"Lady Honoria," replied Mrs Delvile, with a sarcastic smile, "the next tale of scandal you oblige me to hear, I will insist for your punishment that you shall read one of Mr Newbury's little books! there are twenty of them that will explain this matter to you, and such reading will at least employ your time as usefully as such tales!"

"Well, ma'am," said Lady Honoria, "I don't know whether you are laughing at me or not, but really I concluded Mr Mortimer only chose to amuse himself in a tête-à-tête with Miss Beverley."

"He was not with Miss Beverley," cried Mrs Delvile with quickness; "she was alone,--I saw her myself the moment she came in."

"Yes, ma'am,--but not then,-he was gone;"--said Cecilia, endeavouring, but not very successfully, to speak with composure.

"I had the honour," cried Delvile, making, with equal success, the same attempt, "to wait upon Miss Beverley to the little gate; and I was then returning to Lady Honoria when I met her ladyship just coming in."

"Very extraordinary, Mortimer," said Mr Delvile, staring, "to attend Lady Honoria the last!"

"Don't be angry in earnest, Sir," cried Lady Honoria, gaily, "for I did not mean to turn tell-tale."

Here the subject was dropt: greatly to the joy both of Delvile and Cecilia, who mutually exerted themselves in talking upon what next was started, in order to prevent its being recurred to again.

That fear, however, over, Delvile said little more; sadness hung heavily on his mind; he was absent, disturbed, uneasy; yet he endeavoured no longer to avoid Cecilia; on the contrary, when she arose to quit the room, he looked evidently disappointed.

The ladies' colds kept them at home all the evening, and Delvile, for the first time since their arrival at the castle, joined them at tea: nor when it was over, did he as usual retire; he loitered, pretended to be caught by a new pamphlet, and looked as anxiously eager to speak with Cecilia, as he had hitherto appeared to shun her.
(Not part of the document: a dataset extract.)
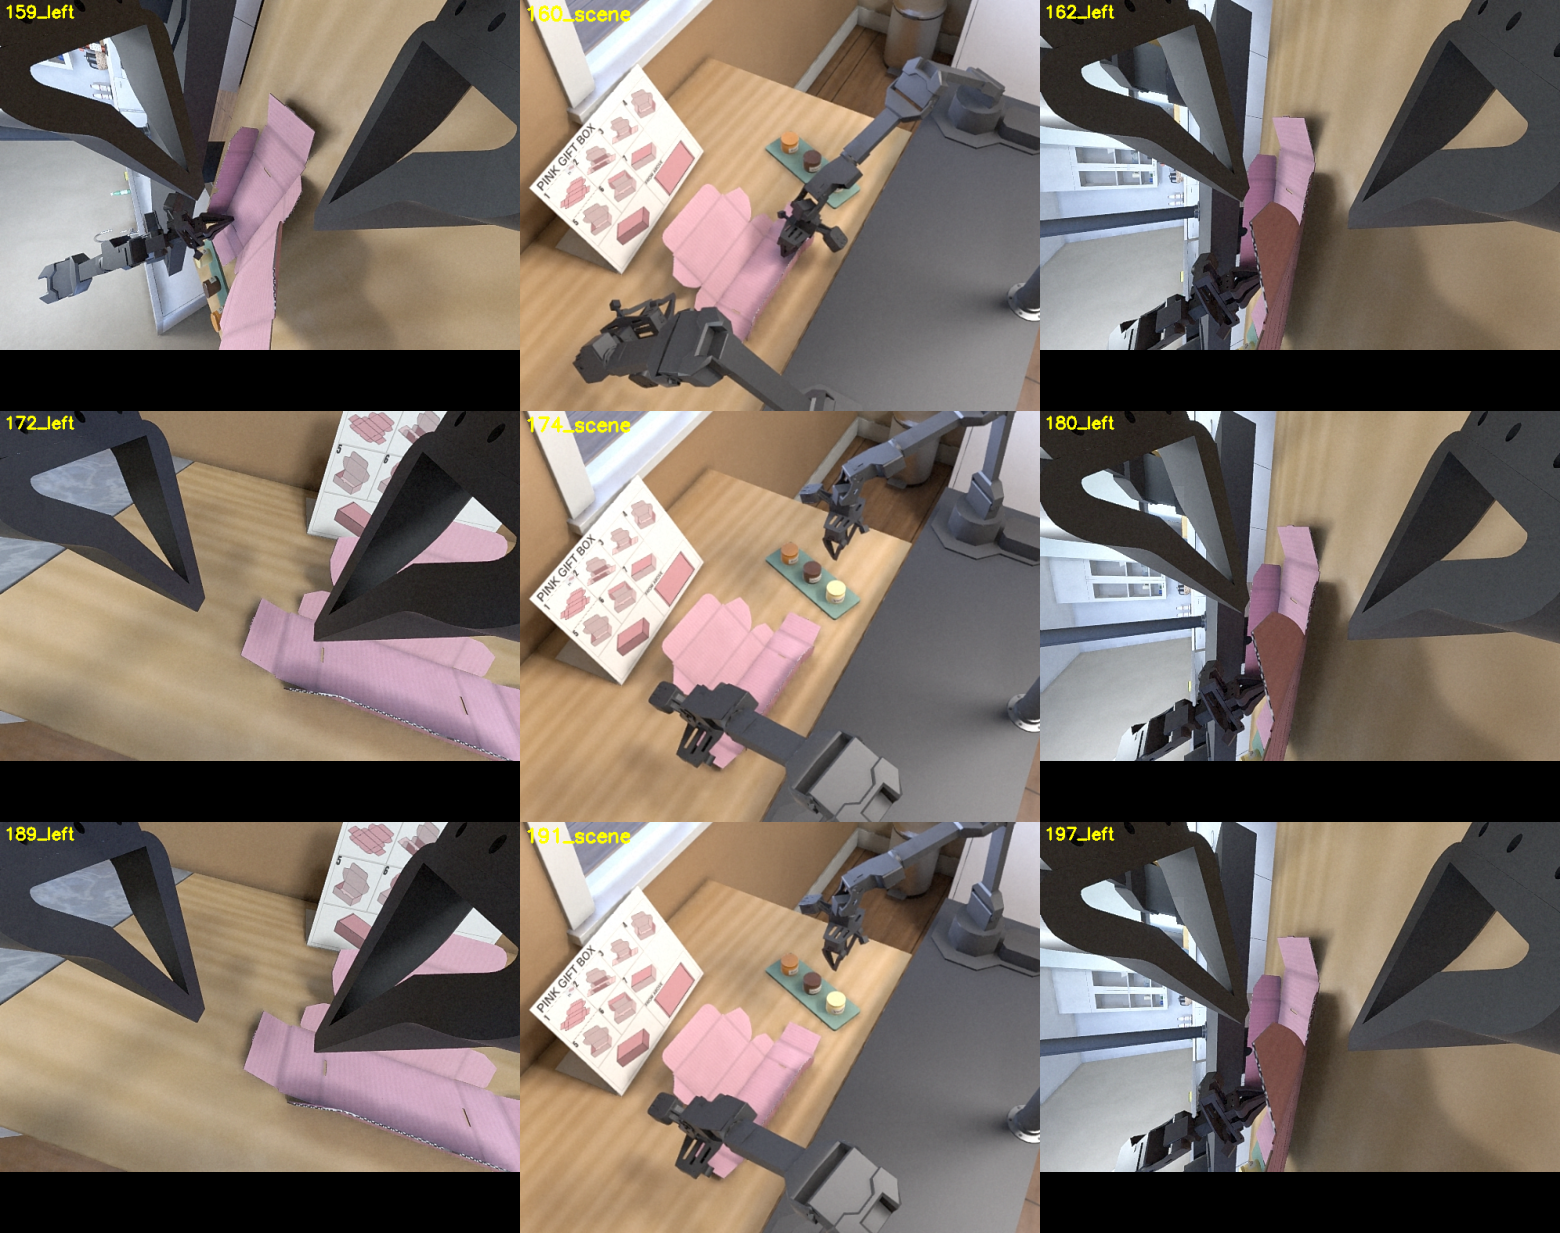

With new emotion and fresh distress Cecilia perceived this change; what he might have to say she could not conjecture, but all that foreran his communication convinced her it was nothing she could wish; and much as she had desired some explanation of his designs, when the long-expected moment seemed arriving, prognostications the most cruel of the event, repressed her impatience, and deadened her curiosity. She earnestly lamented her unfortunate residence in his house, where the adoration of every inhabitant, from his father to the lowest servant, had impressed her with the strongest belief of his general worthiness, and greatly, though imperceptibly, encreased her regard for him, since she had now not a doubt remaining but that some cruel, some fatal obstacle, prohibited their union.